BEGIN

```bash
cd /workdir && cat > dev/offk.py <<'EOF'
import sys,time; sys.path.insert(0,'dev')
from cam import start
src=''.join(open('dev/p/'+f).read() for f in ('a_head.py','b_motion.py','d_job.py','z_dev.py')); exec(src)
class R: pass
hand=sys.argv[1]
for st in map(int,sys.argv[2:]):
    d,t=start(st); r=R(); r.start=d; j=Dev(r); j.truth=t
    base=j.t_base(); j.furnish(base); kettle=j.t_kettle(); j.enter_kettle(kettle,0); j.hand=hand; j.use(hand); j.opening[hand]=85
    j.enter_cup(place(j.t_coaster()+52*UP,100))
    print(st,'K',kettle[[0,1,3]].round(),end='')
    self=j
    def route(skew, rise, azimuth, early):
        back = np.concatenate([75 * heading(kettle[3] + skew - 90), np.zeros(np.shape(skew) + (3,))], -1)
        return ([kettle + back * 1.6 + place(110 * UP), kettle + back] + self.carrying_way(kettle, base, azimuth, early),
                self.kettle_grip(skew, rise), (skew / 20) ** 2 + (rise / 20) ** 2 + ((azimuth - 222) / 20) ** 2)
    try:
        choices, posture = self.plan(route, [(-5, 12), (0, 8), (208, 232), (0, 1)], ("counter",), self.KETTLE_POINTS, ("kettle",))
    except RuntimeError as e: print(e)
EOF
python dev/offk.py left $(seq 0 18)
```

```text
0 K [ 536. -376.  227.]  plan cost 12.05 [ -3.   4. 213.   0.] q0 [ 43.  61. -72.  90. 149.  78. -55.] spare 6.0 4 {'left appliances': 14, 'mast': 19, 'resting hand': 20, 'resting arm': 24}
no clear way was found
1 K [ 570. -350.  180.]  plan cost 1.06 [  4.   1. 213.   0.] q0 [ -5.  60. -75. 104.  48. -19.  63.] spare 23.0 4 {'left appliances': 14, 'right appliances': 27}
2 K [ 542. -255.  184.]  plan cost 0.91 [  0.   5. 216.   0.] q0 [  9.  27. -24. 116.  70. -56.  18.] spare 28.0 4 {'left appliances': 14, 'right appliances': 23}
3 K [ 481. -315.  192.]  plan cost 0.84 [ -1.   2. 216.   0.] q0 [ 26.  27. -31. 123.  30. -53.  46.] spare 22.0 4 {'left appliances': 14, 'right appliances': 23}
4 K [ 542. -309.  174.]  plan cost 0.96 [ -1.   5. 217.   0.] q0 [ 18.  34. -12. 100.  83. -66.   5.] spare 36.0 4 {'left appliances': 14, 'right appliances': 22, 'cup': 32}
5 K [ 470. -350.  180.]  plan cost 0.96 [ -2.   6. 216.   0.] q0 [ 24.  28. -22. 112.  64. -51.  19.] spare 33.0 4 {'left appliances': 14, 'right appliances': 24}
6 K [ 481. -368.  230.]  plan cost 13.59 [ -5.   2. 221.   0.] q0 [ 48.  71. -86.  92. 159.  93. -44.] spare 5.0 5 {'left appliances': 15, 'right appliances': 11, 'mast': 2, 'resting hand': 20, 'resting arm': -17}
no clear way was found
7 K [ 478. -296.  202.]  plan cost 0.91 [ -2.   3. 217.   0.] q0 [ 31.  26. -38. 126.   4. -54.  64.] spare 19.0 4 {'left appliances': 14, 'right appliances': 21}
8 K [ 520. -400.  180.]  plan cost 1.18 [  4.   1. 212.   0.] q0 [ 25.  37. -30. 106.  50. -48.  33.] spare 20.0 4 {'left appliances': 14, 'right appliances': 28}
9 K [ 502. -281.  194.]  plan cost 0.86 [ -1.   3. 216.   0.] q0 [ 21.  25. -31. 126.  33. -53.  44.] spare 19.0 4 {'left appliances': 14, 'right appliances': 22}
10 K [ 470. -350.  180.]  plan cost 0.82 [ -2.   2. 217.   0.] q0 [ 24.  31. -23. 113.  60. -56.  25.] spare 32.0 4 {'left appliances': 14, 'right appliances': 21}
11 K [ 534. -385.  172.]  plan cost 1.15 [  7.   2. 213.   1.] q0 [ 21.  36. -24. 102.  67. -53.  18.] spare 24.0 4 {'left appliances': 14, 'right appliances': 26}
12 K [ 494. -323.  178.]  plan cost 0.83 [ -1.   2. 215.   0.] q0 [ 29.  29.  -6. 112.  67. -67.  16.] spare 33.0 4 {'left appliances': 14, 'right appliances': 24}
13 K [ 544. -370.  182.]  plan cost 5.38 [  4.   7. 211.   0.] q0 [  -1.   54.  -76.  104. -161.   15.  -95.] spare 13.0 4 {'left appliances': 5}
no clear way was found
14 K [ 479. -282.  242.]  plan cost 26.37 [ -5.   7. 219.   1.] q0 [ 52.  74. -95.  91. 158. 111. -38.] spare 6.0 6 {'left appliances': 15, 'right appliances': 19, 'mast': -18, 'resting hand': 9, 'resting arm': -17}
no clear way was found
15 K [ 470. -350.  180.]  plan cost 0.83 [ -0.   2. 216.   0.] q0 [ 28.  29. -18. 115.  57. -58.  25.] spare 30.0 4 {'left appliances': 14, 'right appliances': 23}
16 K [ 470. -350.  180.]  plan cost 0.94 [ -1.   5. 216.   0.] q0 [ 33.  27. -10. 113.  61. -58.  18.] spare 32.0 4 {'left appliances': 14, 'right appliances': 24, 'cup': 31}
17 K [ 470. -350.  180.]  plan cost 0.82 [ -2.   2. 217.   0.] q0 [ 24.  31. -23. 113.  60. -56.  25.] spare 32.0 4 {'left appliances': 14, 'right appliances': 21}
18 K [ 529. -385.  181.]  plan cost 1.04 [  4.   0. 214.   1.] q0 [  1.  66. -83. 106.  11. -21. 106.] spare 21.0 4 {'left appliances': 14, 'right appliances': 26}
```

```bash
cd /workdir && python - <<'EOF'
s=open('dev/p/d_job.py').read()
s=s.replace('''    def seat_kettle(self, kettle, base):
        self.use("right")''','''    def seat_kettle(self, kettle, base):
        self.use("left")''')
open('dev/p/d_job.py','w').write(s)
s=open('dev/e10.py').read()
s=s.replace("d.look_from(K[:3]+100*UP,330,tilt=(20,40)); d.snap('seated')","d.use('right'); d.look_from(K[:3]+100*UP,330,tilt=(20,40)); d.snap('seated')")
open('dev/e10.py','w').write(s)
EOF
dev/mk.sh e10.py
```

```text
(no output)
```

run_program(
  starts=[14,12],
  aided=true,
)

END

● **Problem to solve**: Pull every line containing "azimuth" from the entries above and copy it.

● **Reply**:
    def route(skew, rise, azimuth, early):
        return ([kettle + back * 1.6 + place(110 * UP), kettle + back] + self.carrying_way(kettle, base, azimuth, early),
                self.kettle_grip(skew, rise), (skew / 20) ** 2 + (rise / 20) ** 2 + ((azimuth - 222) / 20) ** 2)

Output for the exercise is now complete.